I was going to...
- get up early
- workout
- read my bible
- have the Perfect cup of coffee
- catch up on favorite blogs
- get a hold of my friend and reschedule stuff
- not focus on my camera not being here
- get laundry done
- clean the house
- make a fabulous lunch
- do a mani-pedi
- Look amazing
So far what's actually happened...
get up earlyDone- workout
- read my bible
- have the Perfect cup of coffee
- c
atch up on favorite blogs-Done *and all the crappy articles on yahoo* - get a hold of my friend and reschedule stuff
- not focus on my camera not being here-already checked shipping status like 80xs
- get laundry done
- clean the house
- make a fabulous lunch
- do a mani-pedi
- Look amazing-not happening any time in the foreseeable future
I woke up early, yup. That's what happened. I do not know what is wrong with me lately. I just want to sleep ALL the time. I'm tired, I feel 'blahh', cleaning the house just seems to be the hardest thing ever! I'm waiting to start my period, I though I started yesterday but no such luck. My mother is crossing her fingers that it's a grand baby I'm not getting my hopes up so I'm just looking at it as a prolonged sentence of misery but everyone that lives here is gone today except me. I haven't had the house to myself in months. I feel like I shouldn't waste this. Like I should seriously enjoy it. I do not know how. I have that list of stuff I needed and wanted to get done. But I have absolutely no drive to do any of it. Lately I've been feeling creatively blocked, also had a massive workout block happening, for a lack of a better or more attractive word I'm feeling Clogged that sounds so gross...but feels accurate. Well with husband being gone this whole weekend *it doesn't feel real yet and if I stop to really think about it I will cry* I'm hoping to use that time to slap myself into shape. Both mentally, and creatively.

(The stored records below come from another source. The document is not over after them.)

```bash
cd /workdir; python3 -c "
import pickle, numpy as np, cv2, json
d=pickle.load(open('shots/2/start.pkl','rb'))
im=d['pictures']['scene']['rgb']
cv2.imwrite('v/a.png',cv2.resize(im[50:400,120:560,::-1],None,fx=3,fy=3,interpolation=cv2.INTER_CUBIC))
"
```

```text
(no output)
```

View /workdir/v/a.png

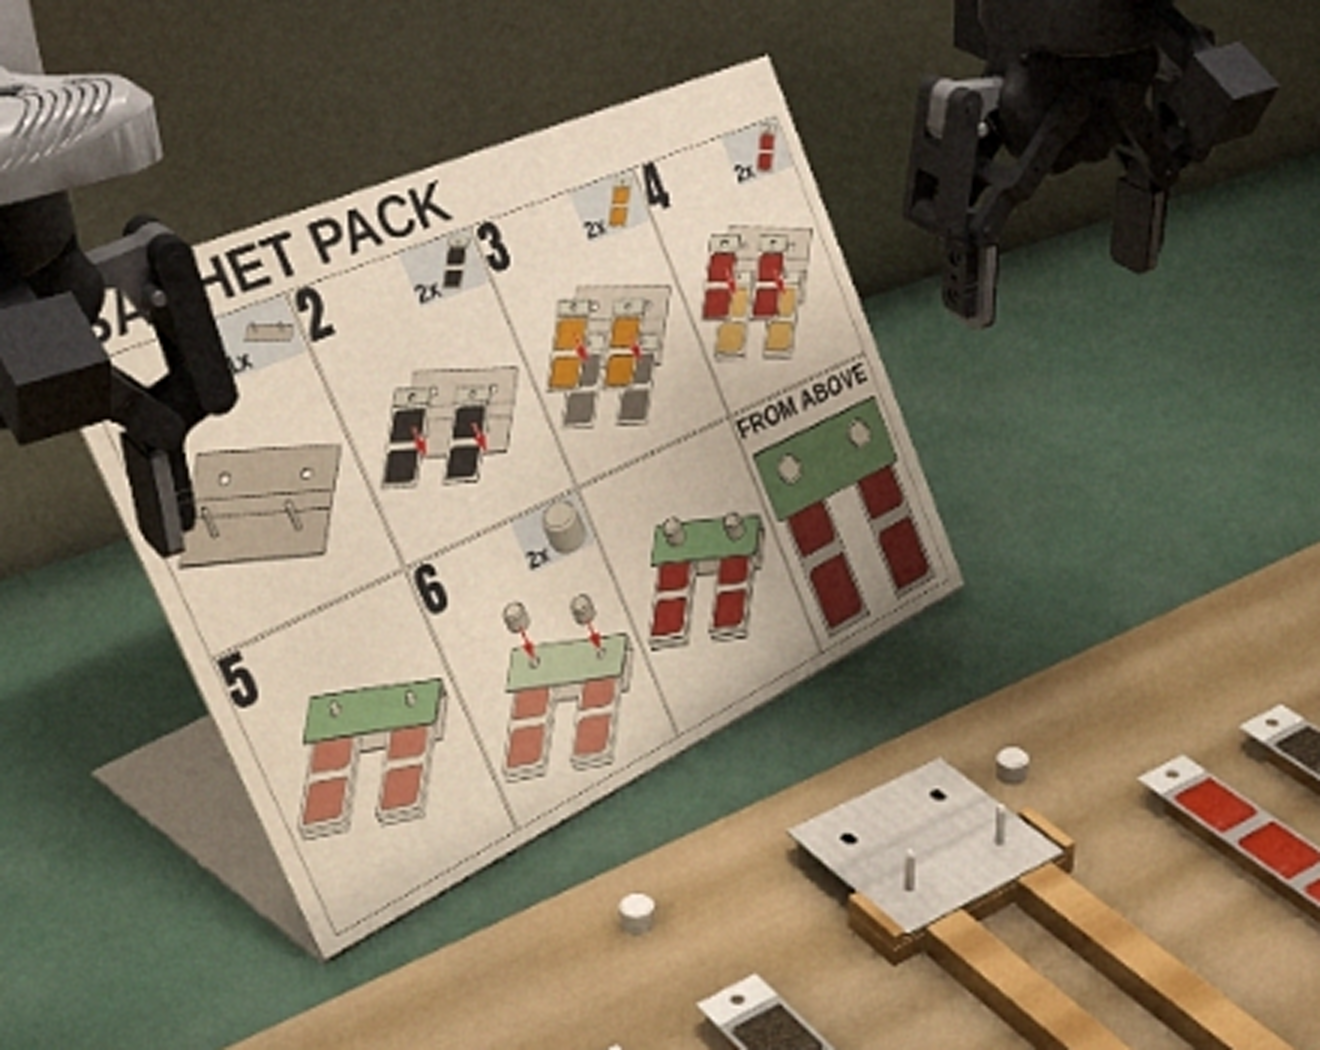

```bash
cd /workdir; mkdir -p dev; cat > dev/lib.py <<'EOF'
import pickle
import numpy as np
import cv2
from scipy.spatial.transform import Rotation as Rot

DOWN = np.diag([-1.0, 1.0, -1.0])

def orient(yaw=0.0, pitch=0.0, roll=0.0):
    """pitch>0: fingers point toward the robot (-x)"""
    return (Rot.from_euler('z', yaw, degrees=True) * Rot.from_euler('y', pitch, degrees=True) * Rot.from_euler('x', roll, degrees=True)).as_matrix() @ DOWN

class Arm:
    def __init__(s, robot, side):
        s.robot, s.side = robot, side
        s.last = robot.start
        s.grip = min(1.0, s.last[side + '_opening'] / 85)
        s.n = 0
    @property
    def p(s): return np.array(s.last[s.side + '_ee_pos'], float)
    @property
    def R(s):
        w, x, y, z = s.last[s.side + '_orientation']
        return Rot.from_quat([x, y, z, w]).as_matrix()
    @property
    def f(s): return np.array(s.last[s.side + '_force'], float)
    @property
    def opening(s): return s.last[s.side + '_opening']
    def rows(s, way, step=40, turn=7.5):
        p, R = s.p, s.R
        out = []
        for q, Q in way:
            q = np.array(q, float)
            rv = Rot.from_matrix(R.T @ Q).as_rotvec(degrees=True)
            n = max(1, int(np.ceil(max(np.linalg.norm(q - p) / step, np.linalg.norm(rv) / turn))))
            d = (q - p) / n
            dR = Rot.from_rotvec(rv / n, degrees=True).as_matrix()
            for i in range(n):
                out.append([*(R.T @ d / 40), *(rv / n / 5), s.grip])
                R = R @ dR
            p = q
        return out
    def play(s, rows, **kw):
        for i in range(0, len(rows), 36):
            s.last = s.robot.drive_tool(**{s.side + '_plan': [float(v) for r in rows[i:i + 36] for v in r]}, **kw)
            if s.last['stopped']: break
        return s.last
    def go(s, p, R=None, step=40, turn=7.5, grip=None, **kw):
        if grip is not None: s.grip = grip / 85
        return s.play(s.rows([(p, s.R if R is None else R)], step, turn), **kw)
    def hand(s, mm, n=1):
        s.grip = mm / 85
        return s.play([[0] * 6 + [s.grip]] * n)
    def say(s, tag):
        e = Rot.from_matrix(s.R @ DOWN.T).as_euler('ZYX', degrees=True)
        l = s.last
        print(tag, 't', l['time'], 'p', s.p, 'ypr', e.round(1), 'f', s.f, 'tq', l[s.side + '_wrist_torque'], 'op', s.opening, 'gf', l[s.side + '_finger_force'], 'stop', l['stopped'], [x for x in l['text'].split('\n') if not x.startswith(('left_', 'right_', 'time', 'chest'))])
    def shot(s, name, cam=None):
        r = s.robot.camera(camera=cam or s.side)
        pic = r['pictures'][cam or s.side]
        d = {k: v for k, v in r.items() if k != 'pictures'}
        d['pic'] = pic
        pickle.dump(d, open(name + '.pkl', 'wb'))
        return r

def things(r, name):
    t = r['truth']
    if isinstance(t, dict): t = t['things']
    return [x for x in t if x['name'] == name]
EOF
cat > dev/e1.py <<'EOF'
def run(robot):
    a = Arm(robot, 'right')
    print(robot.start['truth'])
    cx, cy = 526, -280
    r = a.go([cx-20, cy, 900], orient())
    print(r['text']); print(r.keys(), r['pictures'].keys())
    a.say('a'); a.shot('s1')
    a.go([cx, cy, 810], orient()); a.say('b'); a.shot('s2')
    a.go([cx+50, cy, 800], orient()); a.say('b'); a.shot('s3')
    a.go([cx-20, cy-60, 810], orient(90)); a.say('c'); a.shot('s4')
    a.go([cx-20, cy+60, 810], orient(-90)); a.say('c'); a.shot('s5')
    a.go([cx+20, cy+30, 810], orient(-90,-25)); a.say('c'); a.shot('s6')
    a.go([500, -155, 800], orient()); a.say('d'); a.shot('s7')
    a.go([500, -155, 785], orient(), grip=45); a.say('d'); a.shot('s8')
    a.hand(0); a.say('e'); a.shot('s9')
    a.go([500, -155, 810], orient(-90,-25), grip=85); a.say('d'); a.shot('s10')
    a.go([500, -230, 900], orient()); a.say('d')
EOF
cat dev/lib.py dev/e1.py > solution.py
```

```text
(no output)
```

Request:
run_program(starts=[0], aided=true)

Right now I'm going to do some random exercises and get my blood flowing *and hopefully my creative juices* then read my bible because if anything can make me feel better it's the word of God. Have a blessed thursday!
2 comments:
Just to give you a little pick me up, most everything of how you described your present self, is how I have been feeling lately. I sleep all the time, actaully more than ever in my life. I start my periods real late, but I'm never pregnant. I haven't done anything for my shop in weeks. And I'm not really exercising like I used to. I'm with ya girl! I just seem to pucker along.
Checking in on you! No post for a while, hope all is well!